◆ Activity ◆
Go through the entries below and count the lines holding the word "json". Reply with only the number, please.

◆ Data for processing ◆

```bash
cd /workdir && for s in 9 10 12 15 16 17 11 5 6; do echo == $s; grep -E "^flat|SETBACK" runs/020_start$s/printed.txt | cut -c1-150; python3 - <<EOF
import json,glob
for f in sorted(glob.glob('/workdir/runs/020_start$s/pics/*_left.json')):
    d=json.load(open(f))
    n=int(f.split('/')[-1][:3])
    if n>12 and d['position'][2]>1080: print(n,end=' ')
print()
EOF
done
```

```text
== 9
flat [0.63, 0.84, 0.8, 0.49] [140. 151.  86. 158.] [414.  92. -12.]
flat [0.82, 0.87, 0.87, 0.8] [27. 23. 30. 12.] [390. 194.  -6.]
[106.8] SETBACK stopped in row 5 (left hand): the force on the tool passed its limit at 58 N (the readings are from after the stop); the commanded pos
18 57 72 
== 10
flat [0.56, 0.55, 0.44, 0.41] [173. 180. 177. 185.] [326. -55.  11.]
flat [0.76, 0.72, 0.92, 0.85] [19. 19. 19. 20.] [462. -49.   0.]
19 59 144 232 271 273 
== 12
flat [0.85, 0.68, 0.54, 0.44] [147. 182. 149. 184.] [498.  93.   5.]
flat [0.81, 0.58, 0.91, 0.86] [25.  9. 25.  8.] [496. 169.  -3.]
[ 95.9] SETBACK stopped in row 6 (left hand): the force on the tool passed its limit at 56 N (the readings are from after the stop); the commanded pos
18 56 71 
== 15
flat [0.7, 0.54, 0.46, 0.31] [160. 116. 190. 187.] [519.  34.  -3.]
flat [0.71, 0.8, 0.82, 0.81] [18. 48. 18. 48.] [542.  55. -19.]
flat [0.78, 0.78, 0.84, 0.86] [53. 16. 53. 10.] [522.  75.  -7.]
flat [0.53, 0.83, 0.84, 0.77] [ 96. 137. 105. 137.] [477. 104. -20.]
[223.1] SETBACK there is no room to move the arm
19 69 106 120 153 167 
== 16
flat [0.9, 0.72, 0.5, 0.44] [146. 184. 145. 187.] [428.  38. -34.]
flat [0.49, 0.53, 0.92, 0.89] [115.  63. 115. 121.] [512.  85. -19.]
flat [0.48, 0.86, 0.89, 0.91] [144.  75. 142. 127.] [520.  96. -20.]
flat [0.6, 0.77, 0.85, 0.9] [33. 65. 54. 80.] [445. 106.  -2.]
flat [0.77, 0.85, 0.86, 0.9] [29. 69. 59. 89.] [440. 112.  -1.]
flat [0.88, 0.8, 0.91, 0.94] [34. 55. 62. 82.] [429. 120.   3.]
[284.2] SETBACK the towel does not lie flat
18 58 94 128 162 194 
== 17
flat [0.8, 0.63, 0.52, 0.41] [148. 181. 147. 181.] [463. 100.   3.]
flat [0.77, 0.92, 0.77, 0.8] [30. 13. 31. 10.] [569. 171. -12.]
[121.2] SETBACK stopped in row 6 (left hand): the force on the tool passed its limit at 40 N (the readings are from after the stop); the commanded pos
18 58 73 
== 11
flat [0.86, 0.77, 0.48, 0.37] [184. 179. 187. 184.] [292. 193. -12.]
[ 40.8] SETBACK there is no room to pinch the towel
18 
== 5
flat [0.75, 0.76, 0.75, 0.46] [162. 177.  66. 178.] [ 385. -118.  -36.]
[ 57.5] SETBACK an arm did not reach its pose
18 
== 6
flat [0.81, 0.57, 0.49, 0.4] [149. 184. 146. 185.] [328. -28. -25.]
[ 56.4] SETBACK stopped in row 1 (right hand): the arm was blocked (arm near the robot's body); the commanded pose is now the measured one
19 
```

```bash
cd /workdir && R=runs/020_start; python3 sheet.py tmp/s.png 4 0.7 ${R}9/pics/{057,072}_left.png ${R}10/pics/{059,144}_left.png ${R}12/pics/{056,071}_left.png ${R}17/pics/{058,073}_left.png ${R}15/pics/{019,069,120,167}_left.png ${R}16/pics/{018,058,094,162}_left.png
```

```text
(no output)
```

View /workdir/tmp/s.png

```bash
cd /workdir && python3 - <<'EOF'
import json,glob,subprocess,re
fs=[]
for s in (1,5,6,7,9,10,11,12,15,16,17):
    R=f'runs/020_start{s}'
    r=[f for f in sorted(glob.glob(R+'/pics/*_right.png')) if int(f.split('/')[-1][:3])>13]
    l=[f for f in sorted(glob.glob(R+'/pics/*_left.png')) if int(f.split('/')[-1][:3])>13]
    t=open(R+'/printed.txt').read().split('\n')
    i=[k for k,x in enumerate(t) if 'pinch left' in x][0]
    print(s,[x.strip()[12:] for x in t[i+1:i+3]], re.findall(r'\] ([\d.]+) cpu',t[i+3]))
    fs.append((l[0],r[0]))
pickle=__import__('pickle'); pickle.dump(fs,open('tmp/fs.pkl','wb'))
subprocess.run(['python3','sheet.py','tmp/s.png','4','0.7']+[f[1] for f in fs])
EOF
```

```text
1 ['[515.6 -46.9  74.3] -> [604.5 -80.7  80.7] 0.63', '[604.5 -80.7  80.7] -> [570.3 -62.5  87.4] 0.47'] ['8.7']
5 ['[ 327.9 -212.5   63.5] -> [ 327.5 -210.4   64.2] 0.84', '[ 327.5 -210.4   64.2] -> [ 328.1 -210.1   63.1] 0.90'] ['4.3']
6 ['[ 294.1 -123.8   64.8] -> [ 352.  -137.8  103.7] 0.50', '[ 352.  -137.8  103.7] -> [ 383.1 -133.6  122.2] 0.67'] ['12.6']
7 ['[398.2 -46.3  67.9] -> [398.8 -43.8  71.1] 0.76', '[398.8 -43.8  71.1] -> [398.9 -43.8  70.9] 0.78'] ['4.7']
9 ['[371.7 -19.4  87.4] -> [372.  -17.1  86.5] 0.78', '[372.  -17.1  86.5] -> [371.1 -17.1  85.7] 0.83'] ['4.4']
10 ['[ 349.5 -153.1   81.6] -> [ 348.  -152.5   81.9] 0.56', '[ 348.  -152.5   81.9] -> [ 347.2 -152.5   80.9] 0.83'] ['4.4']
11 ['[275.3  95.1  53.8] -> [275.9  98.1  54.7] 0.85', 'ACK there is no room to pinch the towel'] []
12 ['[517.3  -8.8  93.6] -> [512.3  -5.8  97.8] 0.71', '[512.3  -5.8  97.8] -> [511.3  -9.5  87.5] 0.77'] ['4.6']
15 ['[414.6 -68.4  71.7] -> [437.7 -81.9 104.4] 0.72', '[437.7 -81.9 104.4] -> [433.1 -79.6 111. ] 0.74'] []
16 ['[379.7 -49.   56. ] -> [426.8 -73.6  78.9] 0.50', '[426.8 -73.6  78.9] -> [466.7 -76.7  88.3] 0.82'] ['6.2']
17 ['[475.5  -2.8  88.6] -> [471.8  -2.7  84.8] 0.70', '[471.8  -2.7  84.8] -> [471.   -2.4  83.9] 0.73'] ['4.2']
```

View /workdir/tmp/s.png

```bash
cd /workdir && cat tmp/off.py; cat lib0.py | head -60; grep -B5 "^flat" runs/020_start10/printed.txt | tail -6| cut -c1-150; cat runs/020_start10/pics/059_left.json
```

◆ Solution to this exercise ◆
5